The shadow region is cut out, leaving only the areas in light.
So we end up with a lot more geometry, one piece per light per chunk of original scene geometry. This sounds simple enough but it was hugely problematic:
Nik came up with some great solutions to these problems:
There were still a few cases where the algorithm didn’t work: usually because of broken source artwork. It was left to the artists to fix up the geometry to get the level converting correctly — removing coincident triangles, welding nearly-identical vertices, fixing non-manifold1 edges.
These shadows were great, being relatively cheap at runtime, but they were limited to static scenery and non-moving lights. We could vary the intensity and colour of lights at runtime, but not their position. They also lent themselves well to the PlayStation 2 engine which — if you recall from my earlier post — was a bit of an afterthought.

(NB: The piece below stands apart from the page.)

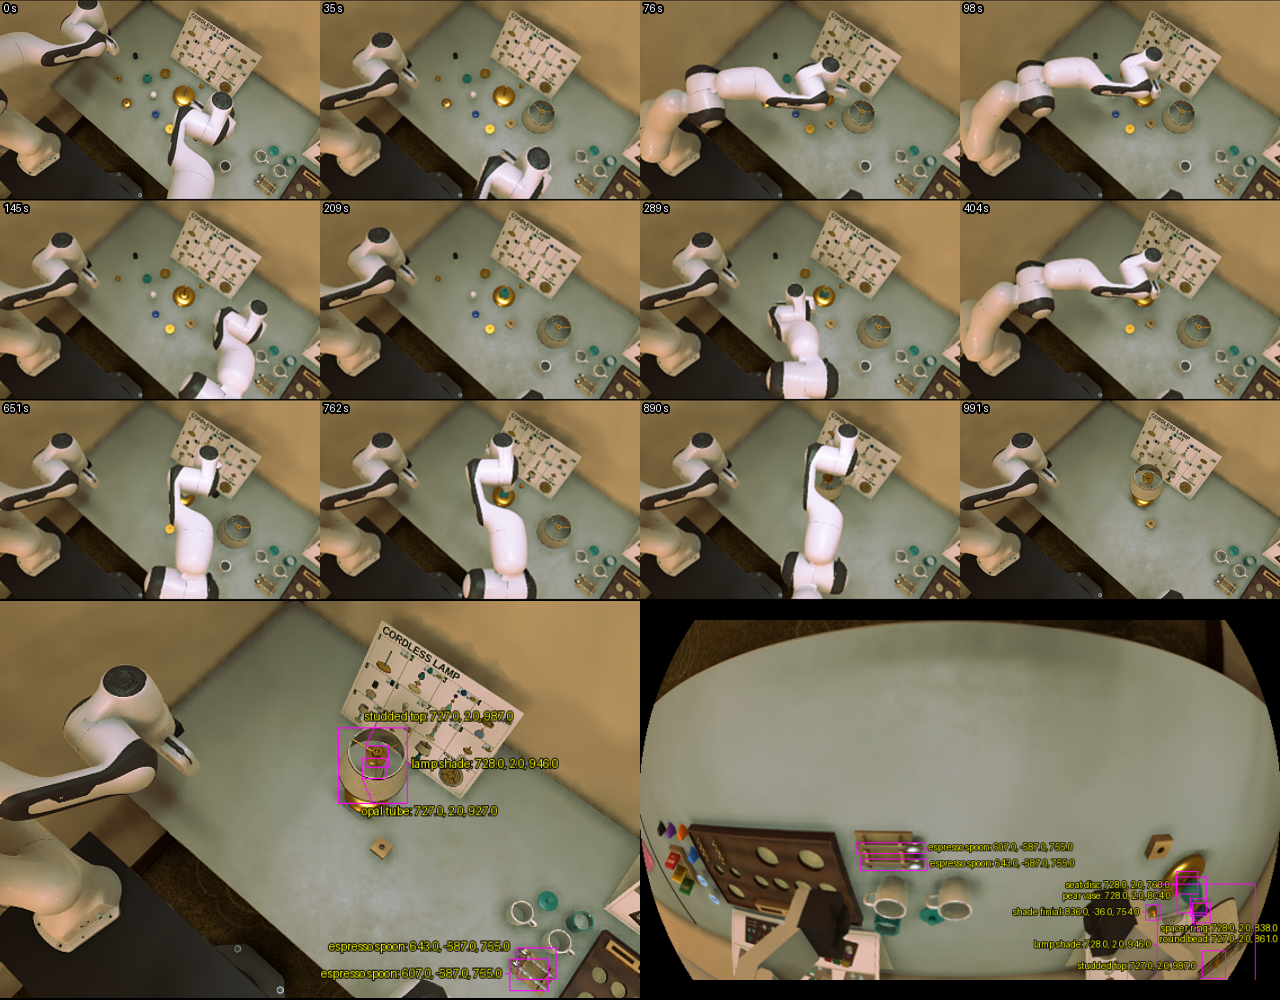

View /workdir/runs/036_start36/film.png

However, Okre also supported realtime shadows on the Xbox, using a stencil-based approach. In the final cut of SWAT — much to my and Nik’s annoyance — the character shadows were dropped due to a perceived speed problem. They were expensive, particularly on the skinned, animating characters. But they weren’t bad enough to drop them entirely (as far as I recall, anyway)!
I’ll go into how the light polygons and stencils were actually drawn in the next post, where I’ll cover the rest of the rendering engine too.
Another cool feature of the lighting system was its simulation of a real film camera. After rendering, the entire screen was post-processed to simulate film’s non-linear response to light and the “aperture” of our virtual camera. A further post-process would bleed out very bright areas. We sampled back a set of pixels near the centre of the screen every frame, and used this to adjust the aperture for the next frame, simulating auto-exposure.
Looking out from a relatively dark area into the bright outdoors.
When the player went from a dark room to the bright outside, this would momentarily dazzle them until the aperture closed a little. Glancing back at the dark room, the player would then only see a pitch black area, just as in real life. A similar effect was also used to simulate the temporary dazzling caused by the bright light of a flashbang grenade.
Next time I’ll talk about how the renderer worked, at least on Xbox.
Non-manfold edges are where more than two polygons share the edge. A little like the pages of a book where the spine would be non-manifold. ↩
Matt Godbolt is a C++ developer working in Chicago for Aquatic. Follow him on Mastodon.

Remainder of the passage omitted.